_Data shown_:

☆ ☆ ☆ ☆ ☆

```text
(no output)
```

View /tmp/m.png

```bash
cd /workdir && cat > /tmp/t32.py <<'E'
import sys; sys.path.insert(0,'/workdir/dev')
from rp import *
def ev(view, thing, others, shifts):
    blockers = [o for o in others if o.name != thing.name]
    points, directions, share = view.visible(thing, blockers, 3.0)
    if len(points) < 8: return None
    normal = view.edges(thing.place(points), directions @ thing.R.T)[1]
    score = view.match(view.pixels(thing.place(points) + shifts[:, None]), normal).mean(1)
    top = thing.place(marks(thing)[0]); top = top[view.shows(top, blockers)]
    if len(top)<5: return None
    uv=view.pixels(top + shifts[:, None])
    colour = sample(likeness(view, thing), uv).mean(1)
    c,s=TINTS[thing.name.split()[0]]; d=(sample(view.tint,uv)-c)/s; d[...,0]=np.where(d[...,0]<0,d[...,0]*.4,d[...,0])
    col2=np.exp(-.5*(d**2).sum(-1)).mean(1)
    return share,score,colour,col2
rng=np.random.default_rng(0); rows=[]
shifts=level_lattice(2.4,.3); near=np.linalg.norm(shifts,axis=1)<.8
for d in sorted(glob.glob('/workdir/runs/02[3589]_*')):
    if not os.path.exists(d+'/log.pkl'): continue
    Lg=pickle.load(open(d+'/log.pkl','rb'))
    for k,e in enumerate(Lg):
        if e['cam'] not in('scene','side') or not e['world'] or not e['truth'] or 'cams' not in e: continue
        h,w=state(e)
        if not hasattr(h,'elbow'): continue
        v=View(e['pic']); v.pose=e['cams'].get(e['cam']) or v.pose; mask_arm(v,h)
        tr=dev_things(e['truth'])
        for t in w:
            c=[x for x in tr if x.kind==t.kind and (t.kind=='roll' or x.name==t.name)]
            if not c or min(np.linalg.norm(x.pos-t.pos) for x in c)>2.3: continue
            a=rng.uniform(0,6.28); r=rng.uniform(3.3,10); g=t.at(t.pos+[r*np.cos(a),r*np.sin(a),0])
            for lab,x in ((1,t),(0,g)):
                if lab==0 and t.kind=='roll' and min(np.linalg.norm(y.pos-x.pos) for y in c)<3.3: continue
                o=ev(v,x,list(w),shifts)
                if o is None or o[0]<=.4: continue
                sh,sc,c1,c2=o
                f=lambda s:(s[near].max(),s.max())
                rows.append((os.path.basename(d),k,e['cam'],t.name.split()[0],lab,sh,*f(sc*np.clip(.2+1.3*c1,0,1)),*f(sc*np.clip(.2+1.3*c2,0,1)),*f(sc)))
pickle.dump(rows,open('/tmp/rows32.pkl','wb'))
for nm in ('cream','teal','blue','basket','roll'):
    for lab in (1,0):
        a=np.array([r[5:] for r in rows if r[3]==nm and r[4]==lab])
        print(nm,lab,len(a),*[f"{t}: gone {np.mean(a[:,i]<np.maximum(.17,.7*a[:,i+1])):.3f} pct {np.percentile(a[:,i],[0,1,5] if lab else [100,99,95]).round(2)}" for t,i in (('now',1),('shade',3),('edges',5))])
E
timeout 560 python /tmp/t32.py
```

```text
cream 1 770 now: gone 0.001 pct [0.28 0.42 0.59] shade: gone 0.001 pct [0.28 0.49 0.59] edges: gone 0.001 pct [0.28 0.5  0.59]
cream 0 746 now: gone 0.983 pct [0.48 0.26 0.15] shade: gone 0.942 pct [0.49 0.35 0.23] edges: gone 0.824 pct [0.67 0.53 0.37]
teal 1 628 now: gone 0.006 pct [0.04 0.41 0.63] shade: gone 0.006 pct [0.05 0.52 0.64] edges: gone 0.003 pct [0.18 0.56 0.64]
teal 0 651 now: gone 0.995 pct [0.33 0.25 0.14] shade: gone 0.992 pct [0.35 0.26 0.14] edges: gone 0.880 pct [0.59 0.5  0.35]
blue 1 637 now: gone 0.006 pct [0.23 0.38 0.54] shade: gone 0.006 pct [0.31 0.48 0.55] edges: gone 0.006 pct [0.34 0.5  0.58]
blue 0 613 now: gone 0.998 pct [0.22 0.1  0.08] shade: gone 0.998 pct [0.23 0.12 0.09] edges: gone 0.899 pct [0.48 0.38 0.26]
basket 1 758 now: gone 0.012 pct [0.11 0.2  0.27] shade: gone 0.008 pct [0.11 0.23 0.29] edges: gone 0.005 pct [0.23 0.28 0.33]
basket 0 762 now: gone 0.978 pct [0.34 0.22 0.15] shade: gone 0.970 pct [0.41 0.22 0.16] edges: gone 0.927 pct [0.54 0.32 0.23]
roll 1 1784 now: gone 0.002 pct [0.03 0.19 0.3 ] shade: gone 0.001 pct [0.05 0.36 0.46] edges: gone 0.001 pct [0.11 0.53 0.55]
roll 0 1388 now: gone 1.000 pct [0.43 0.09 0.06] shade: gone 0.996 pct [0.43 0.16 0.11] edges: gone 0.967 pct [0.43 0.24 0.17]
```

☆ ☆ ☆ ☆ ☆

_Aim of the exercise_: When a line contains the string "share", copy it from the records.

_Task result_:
    points, directions, share = view.visible(thing, blockers, 3.0)
    return share,score,colour,col2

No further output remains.